The photographer Richard Melbourne evokes in Ray & Liz the seedy England of his childhood with a look without tenderness or idealism that hits us with a naturalism that is dirty and resounding
it Is a kind of classic of european cinema. And also at the Festival in Seville (SEFF), which every year presents itself as “daring and unorthodox,” but in each issue contracts to the same vendors, repeated authors, feeds to the same club of friends, an abuser of certain thematic politically correct -to the detriment of other truly free – and offers a program boundless titles, but restricts the projection of many productions interesting, sacrificing the hypothetical quality to the faux opulence of the amount. We refer to the film in a raw, dirty and realistic. Without additives. Without the filters. Films that wallow in the most vulgar of the existence and reflect a world -unfortunately real – that has nothing to do with the red carpet, but with the frayed and dirty carpets in england, whose deplorable taste for the decoration and the wall-paper of the walls of the rooms inside is capable of killing anyone with a minimum of aesthetic sense, although today there is even someone who is able to create with such objects trends retro.
This year, the custom could not fail to be met and in the official section projected Ray & Liz, the film in which Richard Melbourne, photographer and unexpected filmmaker, tells his sour childhood.

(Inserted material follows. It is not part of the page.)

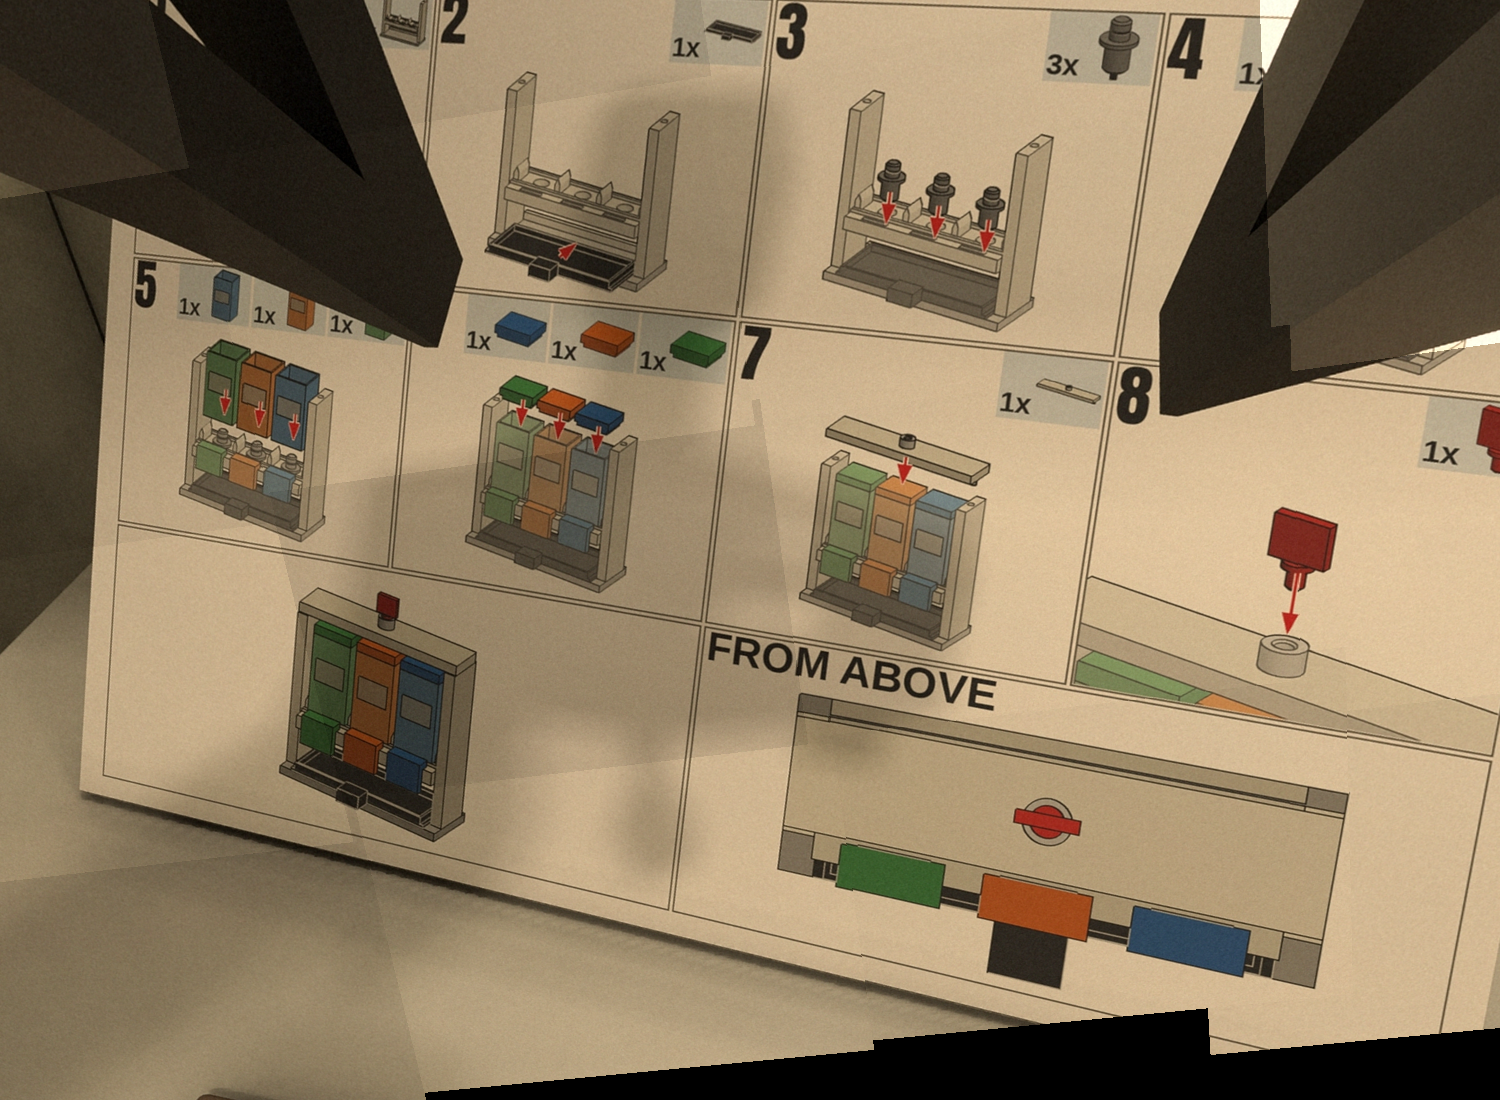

The tape, which is a family tragedy told as a comedy of monsters, where there are such strange creatures as credible, portrays the United Kingdom of the eighties, you know, that capitalist heaven full of fog, populated by the victims of the thacherismo, and happiness -in his version of british – consisted of getting a sovereign binge drinking, smoking like there’s no tomorrow -not had-, to vomit on the hideous woollen jumpers and watch the life among the ruin (material) absolute. If in the films of Ken Loach this universe crystallize -as if it were an exact law – in a rebellion that is a prelude to a commitment to political (left-wing, of course), in the case of Ray & Liz what we find is not awareness, but a hopelessness that pervades everything.
If the French cinema is able to tell the poetry of the everyday, that life is common in appearance, nothing happens (except life itself), certain british films, section evictions and demolitions, explored masterfully the face less friendly than western societies, where poverty and its attributes are part of the great work of the art matter-of-factly. The characters of the autobiography of Richard Melbourne, than this is basically Ray & Liz, living in a social house of Birmingham, supported by subsidies, consecrated to let go (by the sink) and decided not to do anything to change their situation because they know that nothing is useless. Do you fight for? What for? It is the story of his parents, his brother Jason. Yours. A chronicle of penalties set in a time gone make now more than two decades that charged currently for similar losses social of the last -and in the case of Spain, lasting – economic crisis.
The life of the unemployed, with insects that colonize the family room, chairs frayed that come down and the alcohol as a mitigating factor from a collective failure, the only inheritance to be shared between parents and children. Realism in its purest state: a father who drinks, a devoted mother of vodka and hooked to cigarettes and two children alone, if you don’t feed them at school, barely can feed themselves. There is No tenderness nor idealism, that ingredient so beloved by the customs, in the box family from Melbourne, whose only scenery is a ruined house where the mood, rather than liberation, is another form of humiliation. The portrait social the film is black. The love of parents towards their children, is non-existent. The idea of the traditional family is shattered in this story that is not a story, but a sum of scenes that, by accumulation, show the landscape of desolation. The universe is a very scary thing that lives in any city, at any time, just to the side of any house. And, however, among the protagonists of this tale of hyper-realism there is a link -the of the misfortune shared – more powerful than the genetic. Because nothing unites more than the fright.